This is all the more appalling, according to Mr. Lisée, because the English-speaking community is pampered, well-protected in its rights, and therefore certainly not a victim.

Well, on this last point, Lisée is right. He is right to say that the English-speaking community in Quebec has services and institutions that would be the envy of many other linguistic minorities.

And he is also right to denounce some anglophone leaders whose incendiary comments do not reflect the much more moderate silent majority of Quebec anglophones.

What I — along with others — criticized during the study of Bill 96 — was the astonishing improvisation with which the Quebec government approached the reform of the charter.

The reality check they are now facing just confirms this lack of foresight.

The charter’s new legislative provisions are so disconnected from reality and from the structure of Quebec’s college programs that several months after the adoption of the new charter, senior public servants in the Department of Higher Education are still struggling to apply its principal measures.

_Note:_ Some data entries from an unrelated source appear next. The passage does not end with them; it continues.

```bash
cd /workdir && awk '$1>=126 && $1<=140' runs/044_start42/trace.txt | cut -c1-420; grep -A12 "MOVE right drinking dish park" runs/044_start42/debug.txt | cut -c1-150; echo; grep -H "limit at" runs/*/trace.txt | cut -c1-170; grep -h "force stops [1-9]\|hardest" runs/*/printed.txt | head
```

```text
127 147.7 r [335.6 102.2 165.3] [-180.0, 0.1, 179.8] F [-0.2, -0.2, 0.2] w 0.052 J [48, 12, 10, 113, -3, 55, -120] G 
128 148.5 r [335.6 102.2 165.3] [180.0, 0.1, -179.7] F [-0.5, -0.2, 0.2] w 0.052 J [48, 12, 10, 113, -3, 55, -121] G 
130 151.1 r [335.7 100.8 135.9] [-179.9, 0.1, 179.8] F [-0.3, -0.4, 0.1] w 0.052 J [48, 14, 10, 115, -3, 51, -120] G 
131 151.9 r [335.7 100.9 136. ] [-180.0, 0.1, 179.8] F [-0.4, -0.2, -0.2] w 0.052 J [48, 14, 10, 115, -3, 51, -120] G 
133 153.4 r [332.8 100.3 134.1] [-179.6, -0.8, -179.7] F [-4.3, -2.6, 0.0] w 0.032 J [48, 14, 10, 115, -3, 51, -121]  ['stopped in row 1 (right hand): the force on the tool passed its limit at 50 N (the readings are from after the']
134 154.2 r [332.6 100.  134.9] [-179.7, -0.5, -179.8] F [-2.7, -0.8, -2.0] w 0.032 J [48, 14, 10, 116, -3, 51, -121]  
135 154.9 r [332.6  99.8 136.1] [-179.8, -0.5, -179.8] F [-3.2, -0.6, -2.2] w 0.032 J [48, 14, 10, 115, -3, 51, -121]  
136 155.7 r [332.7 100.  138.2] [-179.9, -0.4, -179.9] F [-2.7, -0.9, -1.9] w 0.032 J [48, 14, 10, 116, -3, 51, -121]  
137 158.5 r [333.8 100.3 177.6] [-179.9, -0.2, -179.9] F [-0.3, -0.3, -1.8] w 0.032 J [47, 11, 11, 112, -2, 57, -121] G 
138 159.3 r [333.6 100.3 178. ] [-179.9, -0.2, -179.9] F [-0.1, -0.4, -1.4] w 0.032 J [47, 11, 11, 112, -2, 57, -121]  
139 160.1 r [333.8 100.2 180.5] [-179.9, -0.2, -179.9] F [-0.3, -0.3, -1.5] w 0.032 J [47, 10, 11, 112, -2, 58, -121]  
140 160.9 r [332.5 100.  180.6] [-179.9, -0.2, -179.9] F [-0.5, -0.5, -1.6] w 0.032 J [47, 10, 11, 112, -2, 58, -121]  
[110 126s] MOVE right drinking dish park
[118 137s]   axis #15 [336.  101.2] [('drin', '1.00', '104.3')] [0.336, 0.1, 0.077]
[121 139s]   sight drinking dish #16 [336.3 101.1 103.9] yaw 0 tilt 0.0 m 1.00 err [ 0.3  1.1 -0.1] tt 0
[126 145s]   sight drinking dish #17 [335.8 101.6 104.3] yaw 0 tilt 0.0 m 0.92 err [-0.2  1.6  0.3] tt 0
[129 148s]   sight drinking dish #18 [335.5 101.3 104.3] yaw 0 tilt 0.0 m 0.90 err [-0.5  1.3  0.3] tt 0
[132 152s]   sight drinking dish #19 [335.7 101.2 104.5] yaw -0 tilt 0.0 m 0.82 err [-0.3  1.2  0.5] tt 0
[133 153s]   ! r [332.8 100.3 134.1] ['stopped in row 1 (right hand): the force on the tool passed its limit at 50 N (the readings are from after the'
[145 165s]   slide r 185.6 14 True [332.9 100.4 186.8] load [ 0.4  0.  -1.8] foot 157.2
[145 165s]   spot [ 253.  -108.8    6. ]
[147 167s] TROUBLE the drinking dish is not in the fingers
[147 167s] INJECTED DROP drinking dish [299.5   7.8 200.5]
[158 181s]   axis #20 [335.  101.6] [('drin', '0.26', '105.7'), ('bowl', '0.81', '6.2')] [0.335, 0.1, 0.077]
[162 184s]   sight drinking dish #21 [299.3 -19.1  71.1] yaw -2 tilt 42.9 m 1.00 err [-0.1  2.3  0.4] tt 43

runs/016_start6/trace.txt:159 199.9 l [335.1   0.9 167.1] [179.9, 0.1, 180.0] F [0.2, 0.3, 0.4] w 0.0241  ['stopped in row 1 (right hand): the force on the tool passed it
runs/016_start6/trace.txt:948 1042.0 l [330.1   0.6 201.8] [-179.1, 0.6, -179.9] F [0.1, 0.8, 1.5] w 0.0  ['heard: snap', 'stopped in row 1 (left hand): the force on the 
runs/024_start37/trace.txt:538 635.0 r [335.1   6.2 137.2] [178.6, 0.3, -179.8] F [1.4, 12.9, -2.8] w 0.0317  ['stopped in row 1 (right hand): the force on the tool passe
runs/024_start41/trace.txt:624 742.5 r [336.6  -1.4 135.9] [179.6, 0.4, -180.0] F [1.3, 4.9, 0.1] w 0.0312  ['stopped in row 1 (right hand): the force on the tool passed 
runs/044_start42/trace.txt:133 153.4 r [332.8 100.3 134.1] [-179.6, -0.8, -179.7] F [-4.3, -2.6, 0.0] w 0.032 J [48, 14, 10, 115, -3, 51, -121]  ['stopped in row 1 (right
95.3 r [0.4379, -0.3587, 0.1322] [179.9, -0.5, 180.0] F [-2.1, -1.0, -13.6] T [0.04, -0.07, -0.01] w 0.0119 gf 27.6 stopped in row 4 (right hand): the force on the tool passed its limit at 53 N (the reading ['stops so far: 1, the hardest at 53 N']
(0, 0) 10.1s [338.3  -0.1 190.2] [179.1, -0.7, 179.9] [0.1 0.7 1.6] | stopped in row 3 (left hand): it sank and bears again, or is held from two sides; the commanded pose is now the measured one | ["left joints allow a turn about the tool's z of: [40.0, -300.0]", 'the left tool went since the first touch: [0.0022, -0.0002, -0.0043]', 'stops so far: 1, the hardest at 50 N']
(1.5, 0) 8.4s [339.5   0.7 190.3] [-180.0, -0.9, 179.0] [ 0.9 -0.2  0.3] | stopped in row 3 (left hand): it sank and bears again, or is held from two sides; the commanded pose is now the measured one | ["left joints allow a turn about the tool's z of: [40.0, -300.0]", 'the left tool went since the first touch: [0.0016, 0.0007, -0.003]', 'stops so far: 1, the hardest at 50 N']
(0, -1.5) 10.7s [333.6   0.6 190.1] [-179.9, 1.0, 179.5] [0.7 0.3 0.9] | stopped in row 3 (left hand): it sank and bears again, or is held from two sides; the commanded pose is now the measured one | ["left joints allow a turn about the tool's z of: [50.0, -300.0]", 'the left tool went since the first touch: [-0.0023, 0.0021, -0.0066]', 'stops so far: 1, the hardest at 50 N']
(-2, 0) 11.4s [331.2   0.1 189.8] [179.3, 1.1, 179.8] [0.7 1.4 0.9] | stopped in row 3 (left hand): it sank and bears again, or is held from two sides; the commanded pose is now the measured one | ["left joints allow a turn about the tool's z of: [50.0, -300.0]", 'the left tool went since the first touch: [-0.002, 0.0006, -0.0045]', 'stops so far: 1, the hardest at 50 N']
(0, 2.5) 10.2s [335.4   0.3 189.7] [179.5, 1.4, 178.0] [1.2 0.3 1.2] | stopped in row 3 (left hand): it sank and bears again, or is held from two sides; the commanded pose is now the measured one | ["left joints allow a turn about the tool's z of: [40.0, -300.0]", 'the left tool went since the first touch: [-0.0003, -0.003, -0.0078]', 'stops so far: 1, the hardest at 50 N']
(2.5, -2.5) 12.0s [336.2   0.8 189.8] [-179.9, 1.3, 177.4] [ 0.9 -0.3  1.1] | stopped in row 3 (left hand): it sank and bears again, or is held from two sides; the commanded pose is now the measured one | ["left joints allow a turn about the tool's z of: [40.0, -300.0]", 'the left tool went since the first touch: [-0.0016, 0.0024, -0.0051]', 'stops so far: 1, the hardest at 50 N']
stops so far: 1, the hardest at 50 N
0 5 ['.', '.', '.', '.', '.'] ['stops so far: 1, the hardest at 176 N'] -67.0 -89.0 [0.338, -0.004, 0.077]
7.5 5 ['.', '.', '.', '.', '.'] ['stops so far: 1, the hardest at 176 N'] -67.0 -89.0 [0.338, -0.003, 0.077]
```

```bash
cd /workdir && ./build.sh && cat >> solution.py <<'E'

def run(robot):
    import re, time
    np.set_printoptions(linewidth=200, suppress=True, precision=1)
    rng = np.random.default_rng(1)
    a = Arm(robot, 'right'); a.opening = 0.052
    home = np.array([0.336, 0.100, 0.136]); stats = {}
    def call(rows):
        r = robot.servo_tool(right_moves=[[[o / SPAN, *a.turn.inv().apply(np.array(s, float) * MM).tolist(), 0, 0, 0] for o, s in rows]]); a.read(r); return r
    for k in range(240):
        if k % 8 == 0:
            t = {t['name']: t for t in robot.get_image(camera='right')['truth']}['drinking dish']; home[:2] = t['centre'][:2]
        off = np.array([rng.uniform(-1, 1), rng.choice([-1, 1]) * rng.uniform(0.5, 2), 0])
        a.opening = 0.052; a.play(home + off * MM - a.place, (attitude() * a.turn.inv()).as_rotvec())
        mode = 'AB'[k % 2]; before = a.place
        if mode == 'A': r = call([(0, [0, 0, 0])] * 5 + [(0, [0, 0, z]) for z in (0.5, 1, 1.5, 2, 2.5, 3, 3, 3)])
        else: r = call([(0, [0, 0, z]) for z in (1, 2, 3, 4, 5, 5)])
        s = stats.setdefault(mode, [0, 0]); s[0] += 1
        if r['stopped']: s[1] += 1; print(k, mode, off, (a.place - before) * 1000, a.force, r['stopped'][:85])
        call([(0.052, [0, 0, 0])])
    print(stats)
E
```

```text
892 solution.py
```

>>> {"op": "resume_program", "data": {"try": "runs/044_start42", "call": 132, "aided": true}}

As the president of an Englishlanguage college and as a francophone, this leaves me with a bitter taste in my mouth of having to deal with a major reform that was first and foremost responding to political imperatives.

Furthermore, a reform that will not have a significant impact on the French language in Quebec. All this energy could have been better used elsewhere.

The debate over French in Quebec needs to be refocused in order to get to the heart of the matter. Functional illiteracy, the low level of French proficiency among students graduating from high school, and the lack of interest in Quebec culture are far more important problems than the number of French courses in English-language colleges.

Can we hope that one day we will be able to break down this old linguistic duality of “us” versus “them” and work together instead?

Imposing poorly conceived admissions quotas on English-language colleges or scapegoating francophones who choose to pursue post-secondary studies in English will not ensure the survival of French in Quebec.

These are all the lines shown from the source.